What happened 

Shares in commercial and residential kitchen-equipment company Middleby (MIDD 1.16%) fell by more than 15% this week as of midday Thursday. There's little doubt as to why: a falling stock market and Middleby's disappointing first-quarter earnings release on Tuesday. 

Two key talking points are reverberating around the industrial sector during the current earnings season, and Middleby is no different. Ongoing supply chain difficulties and surging raw material costs have hit profitability and lowered profit margin expectations. Indeed, Middleby's first-quarter operating margin was 12.3% compared to 16% in the same period last year. CEO Tim FitzGerald acknowledged significant near-term challenges but also said, "We believe our results will continue to improve in the back half of 2022 and into 2023."

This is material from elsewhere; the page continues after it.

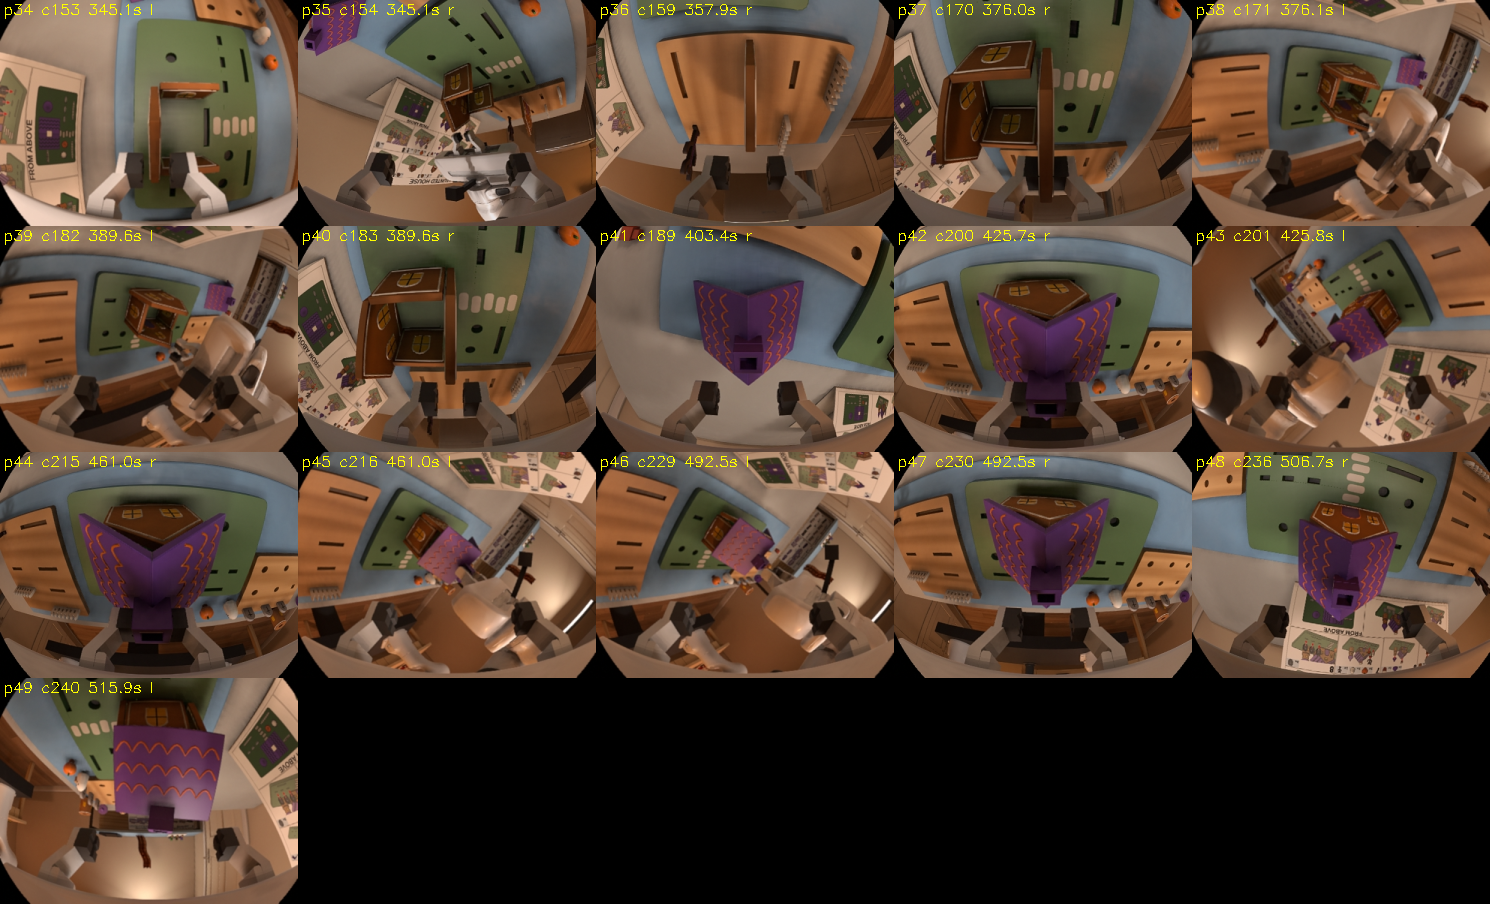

A restaurant worker holding a sign that says 'Open.'

Image source: Getty Images.

So what

The margin pressure is frustrating for a company set for a multiyear recovery in its key commercial foodservice segment. Middleby is seen as benefiting with the dining-out sector recovering from the ravages of the COVID-19 lockdowns, and customers starting to build out facilities again. As such, any downgrade to margin expectations, in a year of recovery, will hit the company harder than most. 

Now what

Investors will be hoping Middleby can get a handle on costs and push through pricing increases while the economy stays strong enough to encourage underlying demand. Consumer spending is holding up so far, but rising rates could choke off some demand, not least in residential kitchens.